On ne peut pas non plus dire que le problème résulte de relations difficiles entre l'État central et les régions autonomes puisque l'Espagne est le deuxième pays le plus décentralisé du monde.

Vous avez dit que la justice espagnole était conservatrice - c'est possible ; personnellement, il me semble que les juges sont tous plutôt conservateurs... Le Tribunal constitutionnel espagnol, à plusieurs reprises, a indiqué au parlement catalan à majorité indépendantiste ce qu'il ne pouvait pas faire ; les parlementaires catalans n'en ont pas tenu compte et ont attaqué le gouvernement espagnol devant la CEDH qui a donné raison au Tribunal constitutionnel espagnol, estimant que la suspension de la séance du parlement catalan était une exigence démocratique, puisque ce dernier violait la loi. Donc, les juges de la CEDH sont aussi conservateurs que les juges espagnols !
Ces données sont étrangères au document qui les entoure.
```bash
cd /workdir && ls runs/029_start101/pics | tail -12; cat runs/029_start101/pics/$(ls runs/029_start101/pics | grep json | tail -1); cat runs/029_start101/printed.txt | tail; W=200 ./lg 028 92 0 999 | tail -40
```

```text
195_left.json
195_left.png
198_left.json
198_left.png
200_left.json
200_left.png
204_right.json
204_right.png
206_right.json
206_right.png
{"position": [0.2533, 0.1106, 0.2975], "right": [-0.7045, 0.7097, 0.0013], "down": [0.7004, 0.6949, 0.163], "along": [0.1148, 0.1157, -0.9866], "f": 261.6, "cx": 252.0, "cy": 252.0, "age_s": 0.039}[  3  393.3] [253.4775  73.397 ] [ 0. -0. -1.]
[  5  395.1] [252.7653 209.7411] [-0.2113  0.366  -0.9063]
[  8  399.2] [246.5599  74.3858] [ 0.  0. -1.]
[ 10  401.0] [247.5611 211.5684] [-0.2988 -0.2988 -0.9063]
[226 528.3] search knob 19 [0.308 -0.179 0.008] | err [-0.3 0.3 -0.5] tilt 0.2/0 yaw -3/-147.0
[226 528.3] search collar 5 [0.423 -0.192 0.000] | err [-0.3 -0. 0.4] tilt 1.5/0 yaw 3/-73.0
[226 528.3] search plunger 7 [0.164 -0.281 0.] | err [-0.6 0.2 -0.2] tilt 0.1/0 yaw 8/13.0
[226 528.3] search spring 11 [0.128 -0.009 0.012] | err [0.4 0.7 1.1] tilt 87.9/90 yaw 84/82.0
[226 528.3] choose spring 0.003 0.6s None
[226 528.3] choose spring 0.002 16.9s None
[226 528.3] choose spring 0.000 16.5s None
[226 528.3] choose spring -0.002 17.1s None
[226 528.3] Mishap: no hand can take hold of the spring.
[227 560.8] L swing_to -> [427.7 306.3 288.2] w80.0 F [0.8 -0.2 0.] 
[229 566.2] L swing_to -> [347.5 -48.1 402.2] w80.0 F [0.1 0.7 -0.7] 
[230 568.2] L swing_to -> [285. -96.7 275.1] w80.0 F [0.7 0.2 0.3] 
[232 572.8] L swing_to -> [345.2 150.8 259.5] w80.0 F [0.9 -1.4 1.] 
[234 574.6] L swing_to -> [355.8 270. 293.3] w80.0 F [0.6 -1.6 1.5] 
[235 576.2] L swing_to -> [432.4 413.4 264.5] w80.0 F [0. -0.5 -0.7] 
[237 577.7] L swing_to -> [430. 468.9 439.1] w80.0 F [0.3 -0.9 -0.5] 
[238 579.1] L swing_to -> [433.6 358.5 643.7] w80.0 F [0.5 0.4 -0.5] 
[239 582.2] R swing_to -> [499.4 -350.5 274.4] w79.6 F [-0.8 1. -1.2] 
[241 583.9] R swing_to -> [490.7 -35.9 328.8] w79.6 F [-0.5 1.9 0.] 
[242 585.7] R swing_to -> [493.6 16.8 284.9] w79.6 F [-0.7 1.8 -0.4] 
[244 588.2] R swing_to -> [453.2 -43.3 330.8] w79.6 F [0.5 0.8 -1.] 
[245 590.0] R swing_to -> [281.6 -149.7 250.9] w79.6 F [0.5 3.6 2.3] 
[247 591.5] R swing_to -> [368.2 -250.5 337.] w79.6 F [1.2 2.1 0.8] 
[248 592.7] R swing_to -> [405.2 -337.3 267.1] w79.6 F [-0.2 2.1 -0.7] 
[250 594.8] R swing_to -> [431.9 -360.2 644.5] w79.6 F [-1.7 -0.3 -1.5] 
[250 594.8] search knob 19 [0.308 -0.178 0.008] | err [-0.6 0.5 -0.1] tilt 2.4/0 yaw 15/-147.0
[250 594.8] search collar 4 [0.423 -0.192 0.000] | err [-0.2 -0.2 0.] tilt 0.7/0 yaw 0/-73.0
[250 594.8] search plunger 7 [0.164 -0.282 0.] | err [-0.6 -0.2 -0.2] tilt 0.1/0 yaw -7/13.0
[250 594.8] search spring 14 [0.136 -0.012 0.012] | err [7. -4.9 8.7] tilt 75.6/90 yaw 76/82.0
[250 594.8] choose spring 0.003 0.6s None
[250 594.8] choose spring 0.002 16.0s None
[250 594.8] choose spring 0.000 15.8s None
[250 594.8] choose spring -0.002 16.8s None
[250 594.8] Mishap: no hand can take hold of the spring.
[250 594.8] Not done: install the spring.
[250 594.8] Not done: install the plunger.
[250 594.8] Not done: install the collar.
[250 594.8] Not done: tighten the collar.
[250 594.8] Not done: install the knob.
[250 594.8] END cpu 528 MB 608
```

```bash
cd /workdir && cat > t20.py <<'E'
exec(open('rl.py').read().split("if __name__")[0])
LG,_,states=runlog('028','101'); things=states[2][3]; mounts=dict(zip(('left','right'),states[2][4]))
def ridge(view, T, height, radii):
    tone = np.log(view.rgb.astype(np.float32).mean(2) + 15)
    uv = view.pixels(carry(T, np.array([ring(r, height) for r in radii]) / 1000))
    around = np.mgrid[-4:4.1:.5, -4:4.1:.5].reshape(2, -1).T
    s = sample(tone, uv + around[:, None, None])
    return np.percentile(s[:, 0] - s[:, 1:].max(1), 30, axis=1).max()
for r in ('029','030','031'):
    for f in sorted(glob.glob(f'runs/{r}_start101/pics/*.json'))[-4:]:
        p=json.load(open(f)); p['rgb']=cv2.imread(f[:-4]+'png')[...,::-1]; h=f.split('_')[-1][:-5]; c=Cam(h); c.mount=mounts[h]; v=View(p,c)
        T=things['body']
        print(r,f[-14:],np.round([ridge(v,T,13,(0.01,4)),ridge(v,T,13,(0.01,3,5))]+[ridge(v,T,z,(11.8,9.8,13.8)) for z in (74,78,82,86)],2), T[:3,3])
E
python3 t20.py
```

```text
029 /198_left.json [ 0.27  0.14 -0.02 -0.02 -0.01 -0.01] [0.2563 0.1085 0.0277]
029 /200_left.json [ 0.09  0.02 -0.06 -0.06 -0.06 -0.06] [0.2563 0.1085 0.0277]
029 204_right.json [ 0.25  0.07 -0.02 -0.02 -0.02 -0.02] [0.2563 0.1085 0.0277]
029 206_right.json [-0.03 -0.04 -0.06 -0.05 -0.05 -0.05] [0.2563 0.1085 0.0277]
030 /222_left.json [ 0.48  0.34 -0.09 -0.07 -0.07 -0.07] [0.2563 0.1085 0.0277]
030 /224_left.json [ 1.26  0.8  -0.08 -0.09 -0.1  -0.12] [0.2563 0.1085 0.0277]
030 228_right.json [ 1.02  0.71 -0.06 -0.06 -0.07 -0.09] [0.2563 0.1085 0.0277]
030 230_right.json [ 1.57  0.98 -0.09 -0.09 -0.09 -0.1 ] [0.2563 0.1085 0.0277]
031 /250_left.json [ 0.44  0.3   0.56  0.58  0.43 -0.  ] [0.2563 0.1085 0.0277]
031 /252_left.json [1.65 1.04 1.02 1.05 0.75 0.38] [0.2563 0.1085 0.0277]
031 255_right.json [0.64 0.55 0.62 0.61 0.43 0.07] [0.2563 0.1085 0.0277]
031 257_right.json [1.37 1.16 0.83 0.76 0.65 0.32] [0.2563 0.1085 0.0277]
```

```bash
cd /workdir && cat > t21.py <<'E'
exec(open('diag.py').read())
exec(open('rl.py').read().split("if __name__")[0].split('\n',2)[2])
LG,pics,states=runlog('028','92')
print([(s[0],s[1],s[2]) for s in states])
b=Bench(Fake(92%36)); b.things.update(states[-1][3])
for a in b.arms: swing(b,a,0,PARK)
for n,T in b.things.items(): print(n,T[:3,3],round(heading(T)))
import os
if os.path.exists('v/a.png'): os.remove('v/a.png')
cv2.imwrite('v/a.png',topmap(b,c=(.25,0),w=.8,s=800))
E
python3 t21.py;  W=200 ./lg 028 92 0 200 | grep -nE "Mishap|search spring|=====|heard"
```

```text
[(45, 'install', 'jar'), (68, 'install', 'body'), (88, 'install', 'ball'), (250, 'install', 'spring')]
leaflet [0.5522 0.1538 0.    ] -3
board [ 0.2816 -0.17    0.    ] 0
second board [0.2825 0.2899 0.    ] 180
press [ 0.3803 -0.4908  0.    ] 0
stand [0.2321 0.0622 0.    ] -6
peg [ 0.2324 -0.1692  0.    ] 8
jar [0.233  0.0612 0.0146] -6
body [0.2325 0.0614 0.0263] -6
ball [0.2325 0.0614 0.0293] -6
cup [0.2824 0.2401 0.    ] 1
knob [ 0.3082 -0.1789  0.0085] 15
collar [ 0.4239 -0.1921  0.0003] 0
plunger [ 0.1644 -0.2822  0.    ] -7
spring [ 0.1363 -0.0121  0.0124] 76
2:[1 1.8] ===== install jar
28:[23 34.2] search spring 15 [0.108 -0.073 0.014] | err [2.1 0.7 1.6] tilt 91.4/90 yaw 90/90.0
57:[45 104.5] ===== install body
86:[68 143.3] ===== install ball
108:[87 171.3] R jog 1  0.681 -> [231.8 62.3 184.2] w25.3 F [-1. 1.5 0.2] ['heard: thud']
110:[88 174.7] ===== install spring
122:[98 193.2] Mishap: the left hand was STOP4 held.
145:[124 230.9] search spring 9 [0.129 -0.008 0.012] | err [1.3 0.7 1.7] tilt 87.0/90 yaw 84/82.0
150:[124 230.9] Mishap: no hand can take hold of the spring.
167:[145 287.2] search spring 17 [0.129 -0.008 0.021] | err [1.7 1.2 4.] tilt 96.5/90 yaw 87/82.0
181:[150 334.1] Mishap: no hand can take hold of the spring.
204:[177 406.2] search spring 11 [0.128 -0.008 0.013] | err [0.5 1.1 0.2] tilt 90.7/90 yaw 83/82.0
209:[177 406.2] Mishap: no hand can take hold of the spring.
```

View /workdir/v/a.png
Par ailleurs, il y a un double degré de juridiction en Espagne comme dans tous les pays démocratiques. Cependant, en Espagne, les élus sont justiciables du Tribunal suprême et ont une possibilité de recours devant le Tribunal constitutionnel pour tout ce qui touche à leurs droits fondamentaux. C'est ainsi.

Un détail, enfin, ce n'est pas la procureure générale qui a dit que le jugement interviendrait au début du mois d'octobre, mais le procureur compétent pour cette affaire, lors d'un déplacement à Buenos Aires. On me précise qu'il aurait indiqué que la décision interviendrait à une date proche de la Fête nationale, qui tombe le 12 octobre.
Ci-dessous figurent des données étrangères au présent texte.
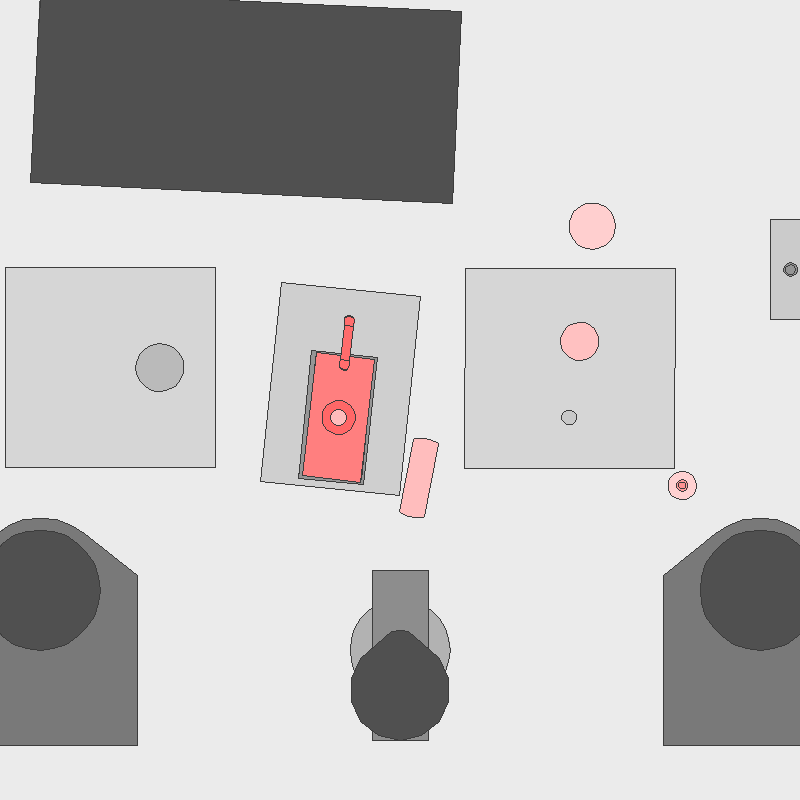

Si M. Puigdemont ne peut pas siéger au Parlement européen, c'est parce qu'il n'est pas venu prêter serment devant l'autorité électorale à Madrid. Certes, il aurait pris un risque en le faisant, et je n'ai pas à le juger. Pour M. Junqueras, le Tribunal suprême a décidé qu'il devait rester en détention préventive, en raison du risque de fuite. Deux ans de détention préventive, c'est beaucoup, cela ne me plaît pas non plus, mais ce sont les juges qui l'ont décidé afin de ne pas fausser le jugement. Quant à Valtonyc, je peux seulement dire que j'ai défendu la liberté d'expression bec et ongles lorsque j'étais journaliste.

Enfin, si l'on observe le nombre de condamnations par la CEDH, l'Espagne est largement sous la moyenne des autres pays européens. Le cas de la Catalogne ne doit pas occulter le reste du tableau. L'Espagne a largement prouvé son engagement dans la défense des droits de l'Homme. J'aurais volontiers abordé la question de la « légende noire » de l'Espagne, mais nous ne disposons pas de suffisamment de temps.